Lines A, B, and C in Figure 29.1 illustrate this. Each depicts a different long-term financ­ing strategy. Strategy A implies a permanent cash surplus, which can be invested in short-term securities. Strategy C implies a permanent need for short-term borrowing. Under B, which is probably the most common strategy, the firm is a short-term lender during part of the year and a borrower during the rest.

What is the best level of long-term financing relative to the cumulative capital require­ment? It is hard to say. There is no convincing theoretical analysis of this question. We can make practical observations, however. First, most financial managers attempt to “match maturities” of assets and liabilities.[1] That is, they largely finance long-lived assets like plant and machinery with long-term borrowing and equity. Second, most firms make a permanent investment in net working capital (current assets less current liabilities). This investment is financed from long-term sources.

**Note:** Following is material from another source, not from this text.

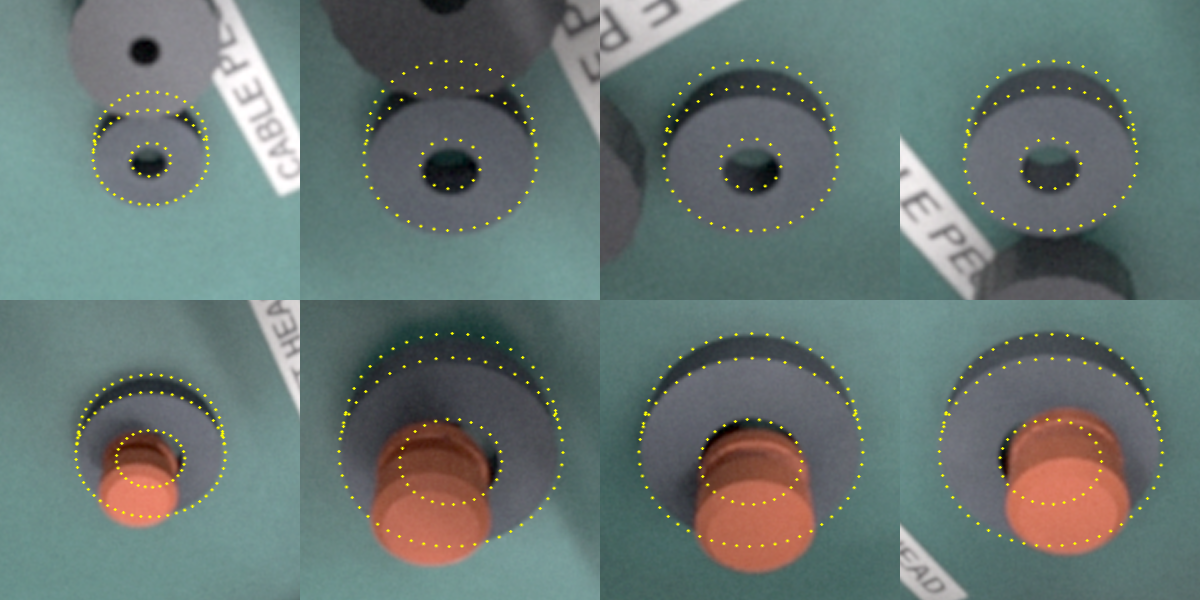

Current assets can be converted into cash more easily than long-term assets. So firms with large holdings of current assets enjoy greater liquidity. Of course, some of these assets are more rapidly converted into cash than others. Inventories are converted into cash only when the goods are produced, sold, and paid for. Receivables are more liquid; they become cash as customers pay their outstanding bills. Short-term securities can generally be sold if the firm needs cash on short notice and are therefore more liquid still.

Whatever the motives for maintaining liquidity, they seem more powerful today than they used to be. You can see from Figure 29.2 that, particularly in the easy-money years before the financial crisis, firms in the United States increased their holdings of cash and marketable securities.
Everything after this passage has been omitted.